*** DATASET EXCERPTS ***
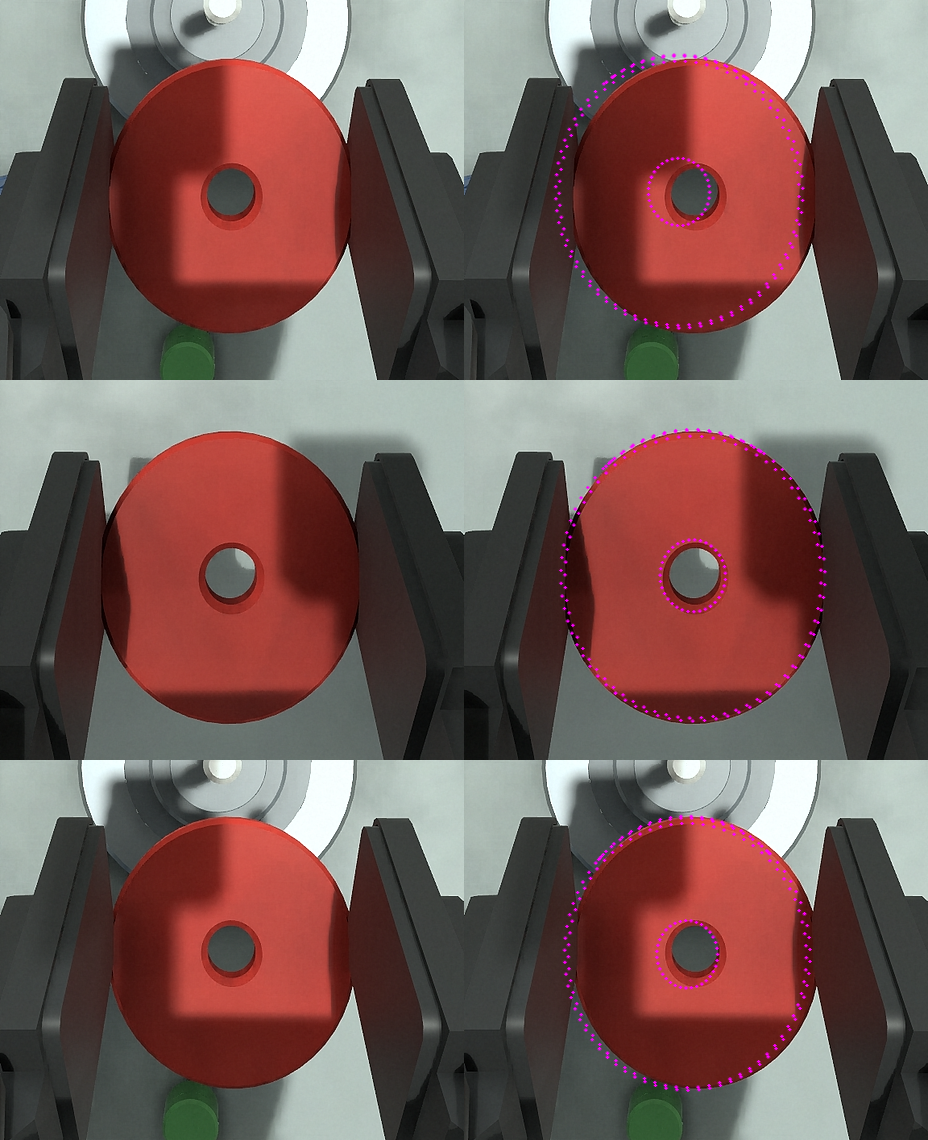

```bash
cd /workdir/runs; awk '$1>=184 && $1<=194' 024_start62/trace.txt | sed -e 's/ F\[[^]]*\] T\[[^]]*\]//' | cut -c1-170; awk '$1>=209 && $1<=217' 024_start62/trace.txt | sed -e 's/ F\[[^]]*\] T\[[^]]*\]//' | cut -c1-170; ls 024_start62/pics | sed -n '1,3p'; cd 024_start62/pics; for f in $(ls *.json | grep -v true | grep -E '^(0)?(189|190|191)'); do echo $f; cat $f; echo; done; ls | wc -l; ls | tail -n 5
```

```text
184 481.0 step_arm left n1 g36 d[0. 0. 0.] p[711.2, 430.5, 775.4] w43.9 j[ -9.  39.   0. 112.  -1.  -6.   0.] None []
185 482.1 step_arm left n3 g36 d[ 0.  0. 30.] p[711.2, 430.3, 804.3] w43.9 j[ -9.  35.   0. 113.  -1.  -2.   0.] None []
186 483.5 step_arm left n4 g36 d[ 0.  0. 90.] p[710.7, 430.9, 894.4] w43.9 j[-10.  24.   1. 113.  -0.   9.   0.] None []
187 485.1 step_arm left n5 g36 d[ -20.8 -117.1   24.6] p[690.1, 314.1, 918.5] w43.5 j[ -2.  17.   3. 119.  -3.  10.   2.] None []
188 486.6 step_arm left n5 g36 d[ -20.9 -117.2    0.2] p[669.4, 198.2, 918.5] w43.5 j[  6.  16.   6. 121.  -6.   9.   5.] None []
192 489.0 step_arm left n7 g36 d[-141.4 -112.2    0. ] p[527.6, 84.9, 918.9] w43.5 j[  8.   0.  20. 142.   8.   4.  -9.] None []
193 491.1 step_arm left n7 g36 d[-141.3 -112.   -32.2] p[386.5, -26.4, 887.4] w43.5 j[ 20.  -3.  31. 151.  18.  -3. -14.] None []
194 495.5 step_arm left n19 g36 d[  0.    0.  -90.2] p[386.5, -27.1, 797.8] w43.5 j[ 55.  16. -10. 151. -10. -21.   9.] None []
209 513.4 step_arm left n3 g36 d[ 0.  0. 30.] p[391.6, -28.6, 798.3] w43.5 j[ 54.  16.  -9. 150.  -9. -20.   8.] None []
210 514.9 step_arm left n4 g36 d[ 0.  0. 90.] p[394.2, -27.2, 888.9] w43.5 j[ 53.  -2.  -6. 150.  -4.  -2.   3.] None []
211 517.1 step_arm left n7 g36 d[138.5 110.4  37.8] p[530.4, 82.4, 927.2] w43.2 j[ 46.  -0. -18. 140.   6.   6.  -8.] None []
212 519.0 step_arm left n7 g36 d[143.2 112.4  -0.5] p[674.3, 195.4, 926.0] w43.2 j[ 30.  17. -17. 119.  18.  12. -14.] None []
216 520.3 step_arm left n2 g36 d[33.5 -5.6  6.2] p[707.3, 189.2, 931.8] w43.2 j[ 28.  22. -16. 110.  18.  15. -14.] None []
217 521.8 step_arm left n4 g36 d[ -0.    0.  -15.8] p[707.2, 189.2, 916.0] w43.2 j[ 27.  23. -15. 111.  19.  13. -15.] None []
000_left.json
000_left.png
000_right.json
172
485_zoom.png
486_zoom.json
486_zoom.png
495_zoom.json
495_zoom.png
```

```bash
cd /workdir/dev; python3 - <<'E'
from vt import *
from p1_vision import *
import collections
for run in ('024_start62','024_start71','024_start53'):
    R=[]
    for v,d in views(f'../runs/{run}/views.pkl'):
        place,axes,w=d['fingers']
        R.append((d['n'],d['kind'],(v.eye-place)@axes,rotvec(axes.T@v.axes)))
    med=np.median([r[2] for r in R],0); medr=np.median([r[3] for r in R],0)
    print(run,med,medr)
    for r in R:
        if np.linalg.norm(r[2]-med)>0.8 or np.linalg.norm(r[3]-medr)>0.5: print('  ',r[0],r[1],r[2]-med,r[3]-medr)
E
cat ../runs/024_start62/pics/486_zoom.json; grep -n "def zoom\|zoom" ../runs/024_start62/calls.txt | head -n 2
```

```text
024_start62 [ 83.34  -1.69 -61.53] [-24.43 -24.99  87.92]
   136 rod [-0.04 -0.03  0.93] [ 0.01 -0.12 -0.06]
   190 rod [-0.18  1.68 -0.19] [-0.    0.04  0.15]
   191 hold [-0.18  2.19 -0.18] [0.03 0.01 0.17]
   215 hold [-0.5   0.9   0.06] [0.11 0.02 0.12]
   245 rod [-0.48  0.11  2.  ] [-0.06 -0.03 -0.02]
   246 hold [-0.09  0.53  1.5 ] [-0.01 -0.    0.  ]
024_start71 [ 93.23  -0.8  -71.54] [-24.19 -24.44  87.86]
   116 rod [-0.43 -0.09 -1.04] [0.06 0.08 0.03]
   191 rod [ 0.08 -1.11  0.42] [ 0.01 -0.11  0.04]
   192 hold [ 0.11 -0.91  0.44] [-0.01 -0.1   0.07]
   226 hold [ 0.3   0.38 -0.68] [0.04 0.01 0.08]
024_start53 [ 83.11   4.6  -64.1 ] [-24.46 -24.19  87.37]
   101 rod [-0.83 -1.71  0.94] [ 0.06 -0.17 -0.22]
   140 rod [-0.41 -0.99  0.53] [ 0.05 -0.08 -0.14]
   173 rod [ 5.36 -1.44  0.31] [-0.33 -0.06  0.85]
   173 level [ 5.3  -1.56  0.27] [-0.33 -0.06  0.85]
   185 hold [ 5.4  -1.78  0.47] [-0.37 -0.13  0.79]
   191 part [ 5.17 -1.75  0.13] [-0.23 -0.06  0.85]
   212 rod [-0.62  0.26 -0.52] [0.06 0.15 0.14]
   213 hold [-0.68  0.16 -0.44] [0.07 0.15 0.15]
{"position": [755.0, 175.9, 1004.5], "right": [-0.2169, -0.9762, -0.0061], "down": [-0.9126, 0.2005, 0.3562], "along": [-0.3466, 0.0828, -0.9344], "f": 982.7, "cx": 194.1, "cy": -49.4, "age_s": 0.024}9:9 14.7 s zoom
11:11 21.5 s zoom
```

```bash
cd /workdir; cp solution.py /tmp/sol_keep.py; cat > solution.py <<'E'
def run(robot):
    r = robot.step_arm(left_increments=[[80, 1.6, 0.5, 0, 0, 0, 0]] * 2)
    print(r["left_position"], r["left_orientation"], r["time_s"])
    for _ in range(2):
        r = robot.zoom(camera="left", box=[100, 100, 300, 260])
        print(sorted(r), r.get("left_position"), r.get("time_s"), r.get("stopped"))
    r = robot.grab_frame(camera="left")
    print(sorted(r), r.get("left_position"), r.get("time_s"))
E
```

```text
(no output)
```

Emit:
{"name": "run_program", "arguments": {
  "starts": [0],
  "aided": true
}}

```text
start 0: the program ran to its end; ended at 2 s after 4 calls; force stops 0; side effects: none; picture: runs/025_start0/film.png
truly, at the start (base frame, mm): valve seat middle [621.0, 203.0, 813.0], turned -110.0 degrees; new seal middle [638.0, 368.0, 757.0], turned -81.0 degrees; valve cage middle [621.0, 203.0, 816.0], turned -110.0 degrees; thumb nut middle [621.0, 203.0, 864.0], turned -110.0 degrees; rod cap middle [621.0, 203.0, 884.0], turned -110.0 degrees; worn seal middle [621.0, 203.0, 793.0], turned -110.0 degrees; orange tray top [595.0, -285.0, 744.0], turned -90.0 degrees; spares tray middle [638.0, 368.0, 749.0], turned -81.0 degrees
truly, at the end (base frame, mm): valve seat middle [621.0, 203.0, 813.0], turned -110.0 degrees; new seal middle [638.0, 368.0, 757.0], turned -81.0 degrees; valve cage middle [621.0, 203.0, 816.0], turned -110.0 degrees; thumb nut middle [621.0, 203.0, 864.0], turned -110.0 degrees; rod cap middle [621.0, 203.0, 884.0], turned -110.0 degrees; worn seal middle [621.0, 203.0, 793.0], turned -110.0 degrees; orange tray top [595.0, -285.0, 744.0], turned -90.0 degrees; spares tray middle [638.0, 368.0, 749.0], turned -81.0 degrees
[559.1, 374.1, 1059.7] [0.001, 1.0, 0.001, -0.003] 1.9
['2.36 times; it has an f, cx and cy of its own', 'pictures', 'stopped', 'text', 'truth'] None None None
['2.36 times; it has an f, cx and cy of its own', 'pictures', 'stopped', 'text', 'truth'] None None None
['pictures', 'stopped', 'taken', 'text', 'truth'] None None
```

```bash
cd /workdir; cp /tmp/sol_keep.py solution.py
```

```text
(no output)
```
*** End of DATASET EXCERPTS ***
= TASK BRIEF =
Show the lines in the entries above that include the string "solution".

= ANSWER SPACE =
cd /workdir; cp solution.py /tmp/sol_keep.py; cat > solution.py <<'E'
cd /workdir; cp /tmp/sol_keep.py solution.py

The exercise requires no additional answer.